THURSTON COUNTY, Wash. — Two Thurston County women are still working to find out who killed their mother 16 years ago.
The body of Karen Bodine was discovered on Jan. 22, 2007, near Littlerock Road in Olympia.
“The site where they laid my mother after killing her is a road I've driven many times as a kid,” said Taylor Bodine, Karen’s daughter. “It is forever marred as a site next to the city dump where someone left a nude body.”
Karen Bodine was 37 years old when she was killed and her body was dumped on the side of the road. When her body was discovered, detectives told KING 5, “It seems whoever dumped her did little to conceal the crime.”
Taylor was only 15 years old when her mother died.
“Looking back, there's no way you can really sugarcoat anything like that. So it was a really raw pill to swallow,” she said. “I went through a lot of emotions that no 15-year-old should be going through and that none of my friends were going through. So it was a pretty lonely place to be in.”
Taylor’s sister Karlee was 18 at the time. She was a senior in high school and remembers how excited she was for her mother to attend her graduation, but instead, Karlee went to her funeral.

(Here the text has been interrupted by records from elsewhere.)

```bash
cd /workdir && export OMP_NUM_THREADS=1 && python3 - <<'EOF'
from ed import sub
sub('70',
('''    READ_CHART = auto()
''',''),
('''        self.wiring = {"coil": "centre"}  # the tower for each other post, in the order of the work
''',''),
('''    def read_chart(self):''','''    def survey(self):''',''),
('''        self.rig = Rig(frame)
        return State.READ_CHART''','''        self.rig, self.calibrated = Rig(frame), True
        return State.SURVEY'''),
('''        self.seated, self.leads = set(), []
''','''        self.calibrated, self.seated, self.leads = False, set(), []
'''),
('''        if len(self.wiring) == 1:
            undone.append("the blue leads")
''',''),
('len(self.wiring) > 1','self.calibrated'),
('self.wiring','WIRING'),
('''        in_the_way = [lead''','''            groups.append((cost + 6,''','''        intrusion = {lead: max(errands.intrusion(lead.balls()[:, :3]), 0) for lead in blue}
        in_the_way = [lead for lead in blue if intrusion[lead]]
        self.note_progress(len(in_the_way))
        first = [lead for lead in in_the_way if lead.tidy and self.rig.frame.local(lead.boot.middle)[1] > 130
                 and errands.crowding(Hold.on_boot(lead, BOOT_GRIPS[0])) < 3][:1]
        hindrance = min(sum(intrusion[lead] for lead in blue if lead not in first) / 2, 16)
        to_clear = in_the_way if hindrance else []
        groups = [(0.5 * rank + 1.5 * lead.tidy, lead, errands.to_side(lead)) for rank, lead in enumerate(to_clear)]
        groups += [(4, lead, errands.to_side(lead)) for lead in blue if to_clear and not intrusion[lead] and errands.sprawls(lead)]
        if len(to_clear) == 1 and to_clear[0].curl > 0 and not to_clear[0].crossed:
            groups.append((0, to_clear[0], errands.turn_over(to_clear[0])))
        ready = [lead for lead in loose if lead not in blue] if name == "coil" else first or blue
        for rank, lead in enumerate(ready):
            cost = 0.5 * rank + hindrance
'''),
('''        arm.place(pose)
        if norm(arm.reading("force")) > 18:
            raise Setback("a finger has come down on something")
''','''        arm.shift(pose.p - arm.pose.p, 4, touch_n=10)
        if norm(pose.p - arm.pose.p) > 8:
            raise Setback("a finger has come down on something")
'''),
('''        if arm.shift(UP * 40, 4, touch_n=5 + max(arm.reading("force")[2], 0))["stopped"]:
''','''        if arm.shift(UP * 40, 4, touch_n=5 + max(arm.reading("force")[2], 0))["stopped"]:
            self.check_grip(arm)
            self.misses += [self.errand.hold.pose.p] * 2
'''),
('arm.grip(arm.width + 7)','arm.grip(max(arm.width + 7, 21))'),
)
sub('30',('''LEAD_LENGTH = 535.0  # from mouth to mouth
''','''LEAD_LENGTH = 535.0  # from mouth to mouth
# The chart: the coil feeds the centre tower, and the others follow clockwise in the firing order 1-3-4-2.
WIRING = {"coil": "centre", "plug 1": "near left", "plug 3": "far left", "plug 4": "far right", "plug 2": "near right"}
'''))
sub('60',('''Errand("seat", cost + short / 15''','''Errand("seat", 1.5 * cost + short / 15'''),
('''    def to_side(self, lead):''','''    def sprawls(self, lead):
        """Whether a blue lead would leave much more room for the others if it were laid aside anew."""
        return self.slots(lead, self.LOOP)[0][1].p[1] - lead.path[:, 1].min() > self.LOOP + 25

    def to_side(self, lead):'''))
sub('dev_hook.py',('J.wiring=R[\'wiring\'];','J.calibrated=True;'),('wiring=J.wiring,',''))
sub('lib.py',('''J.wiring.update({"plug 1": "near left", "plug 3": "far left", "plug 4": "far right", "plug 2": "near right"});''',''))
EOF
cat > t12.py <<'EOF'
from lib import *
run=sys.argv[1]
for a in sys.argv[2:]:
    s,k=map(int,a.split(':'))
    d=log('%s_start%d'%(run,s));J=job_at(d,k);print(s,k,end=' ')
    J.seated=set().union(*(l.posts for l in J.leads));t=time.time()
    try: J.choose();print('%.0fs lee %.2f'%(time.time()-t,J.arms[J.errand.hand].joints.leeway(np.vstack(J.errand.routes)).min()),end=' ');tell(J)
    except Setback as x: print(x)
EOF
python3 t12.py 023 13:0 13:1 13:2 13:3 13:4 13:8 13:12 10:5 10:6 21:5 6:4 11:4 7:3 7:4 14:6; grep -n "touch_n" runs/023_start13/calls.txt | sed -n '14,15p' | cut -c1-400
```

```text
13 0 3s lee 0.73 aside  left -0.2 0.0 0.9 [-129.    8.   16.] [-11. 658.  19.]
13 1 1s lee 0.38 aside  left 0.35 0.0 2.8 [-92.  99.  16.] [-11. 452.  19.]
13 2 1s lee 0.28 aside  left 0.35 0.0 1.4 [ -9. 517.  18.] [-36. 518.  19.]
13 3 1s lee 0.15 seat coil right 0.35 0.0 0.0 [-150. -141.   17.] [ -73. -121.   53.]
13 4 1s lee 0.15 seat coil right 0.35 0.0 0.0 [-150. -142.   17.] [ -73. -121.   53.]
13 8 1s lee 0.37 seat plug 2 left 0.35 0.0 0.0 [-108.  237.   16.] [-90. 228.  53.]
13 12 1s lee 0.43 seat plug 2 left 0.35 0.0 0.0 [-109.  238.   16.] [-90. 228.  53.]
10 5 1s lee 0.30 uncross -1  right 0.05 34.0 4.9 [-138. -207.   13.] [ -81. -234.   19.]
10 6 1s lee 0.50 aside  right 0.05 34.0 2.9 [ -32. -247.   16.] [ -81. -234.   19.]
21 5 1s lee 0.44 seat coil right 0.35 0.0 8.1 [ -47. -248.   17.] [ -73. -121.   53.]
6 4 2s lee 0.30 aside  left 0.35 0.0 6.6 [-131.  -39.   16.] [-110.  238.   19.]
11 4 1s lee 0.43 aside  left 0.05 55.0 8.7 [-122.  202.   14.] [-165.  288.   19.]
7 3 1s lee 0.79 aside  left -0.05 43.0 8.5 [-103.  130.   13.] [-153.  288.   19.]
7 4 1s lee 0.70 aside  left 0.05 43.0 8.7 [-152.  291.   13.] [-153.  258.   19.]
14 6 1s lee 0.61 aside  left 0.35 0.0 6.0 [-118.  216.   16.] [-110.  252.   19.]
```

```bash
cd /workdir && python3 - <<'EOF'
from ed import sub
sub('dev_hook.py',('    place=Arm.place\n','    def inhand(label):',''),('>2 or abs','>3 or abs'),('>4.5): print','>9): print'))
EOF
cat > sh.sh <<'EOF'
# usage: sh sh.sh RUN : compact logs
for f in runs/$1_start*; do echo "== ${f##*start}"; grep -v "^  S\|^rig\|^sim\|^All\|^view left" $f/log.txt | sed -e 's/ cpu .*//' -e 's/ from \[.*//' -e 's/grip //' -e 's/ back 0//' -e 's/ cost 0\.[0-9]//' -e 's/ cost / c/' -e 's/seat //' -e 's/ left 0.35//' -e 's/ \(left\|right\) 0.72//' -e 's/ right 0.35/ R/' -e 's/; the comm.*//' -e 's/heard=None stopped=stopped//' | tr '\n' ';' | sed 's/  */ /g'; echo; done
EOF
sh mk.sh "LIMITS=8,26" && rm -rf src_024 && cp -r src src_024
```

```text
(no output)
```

“She was there for everything,” Karlee said. “She talked to me before prom, and she knew about my dress, and she was my best friend no matter what.”
Karen even dyed the ends of her hair pink for Karlee.
“That was pretty cute. She did that because I had had mine pink and I got in trouble at school. So it was a fun thing,” Karlee said.
Unsolved Northwest: Who killed Karen Bodine?
It was also the pink strands of hair that made Karen instantly identifiable to detectives when she was discovered.
Where Karen was last seen
Detectives know Karen was last seen alive on Jan. 22, 2007, at 3 a.m. at a home in Thurston County.
“The house she was last known at, there were a lot of people there,” Karlee said. “It was kind of a party house. People were in and out all hours of the night.”
Lacey Police officers also spoke with Karen nearly 24 hours before her body was found. Officers were called for a welfare check after it was reported she was walking down the street in the cold without a jacket. Officers spoke with Karen and she assured them she was fine.
“My mom, being like myself, I can say a feisty lady, will not be talked down to," Taylor said. "And she, based on the evidence that night, was put through some physical abuse and obviously a lot more later.”
She was found with bruising, cuts and ligature marks around her neck. She had no clothing or belongings with her.
'We're going to be relentless in finding you'
Thurston County Sheriff Derek Sanders recently took over Karen's case.
"The make or break for this case is going to be someone's going to remember something," Sanders said. "They're going to come forward and say, 'Hey, I actually know a guy' or 'Hey I saw this' and that's going to be that small piece of information that bridges the gap between a solved and unsolved homicide."
The Thurston County Sheriff’s Office claims it is facing two additional obstacles: they are understaffed and underfunded.
Sanders says the lack of staffing gets in the way of making the progress he hopes for.
“We just physically don't have the actual staffing to handle this stuff," Sanders said. "So what instead happens, and it's not the service that I want to provide to the citizens, but it's what we can offer is essentially each of our detectives on top of their already massive caseload, basically gets a cold case assigned to them as a part-time thing to look back on occasionally."
However, that doesn't diminish the passion he has for solving Karen's cases and others.
“The Sheriff's Office won't stop pursuing you. I mean, we're going to be relentless in finding you, capturing you, and sending you off to prison,” Sanders said.
Karlee and Taylor also recognize the work Sanders is putting into solving their mom's case.
"They don't have a lot of detectives, especially for homicides or missing persons, but the fact that they're trying this hard after this long gives us renewed hope," Karlee said.
Remembering Karen Bodine
It's been a long 16-year road for Karlee and Taylor as they do everything they can to get answers. In the meantime, the road where their mother's body was discovered is now a place where their mother's memory lives on.
The sisters have kept up a memorial that features signs, with photos and decorations, that ask for tips.
“We've done our best to memorialize it, to remind people who travel that road every day that we update it," Taylor said. "We keep it fresh, that we haven't forgotten about this, and we hope that you don't, either.”
Karlee and Taylor believe the person responsible for killing their mother still lives in the area. They have a message for their mother's killer.
“You're not slick," Taylor said. "And I know you're not that smart because you really picked the wrong family.”
“I hope you see my face and I hope it haunts you," Karlee said. "We are going to come and get you. The end.”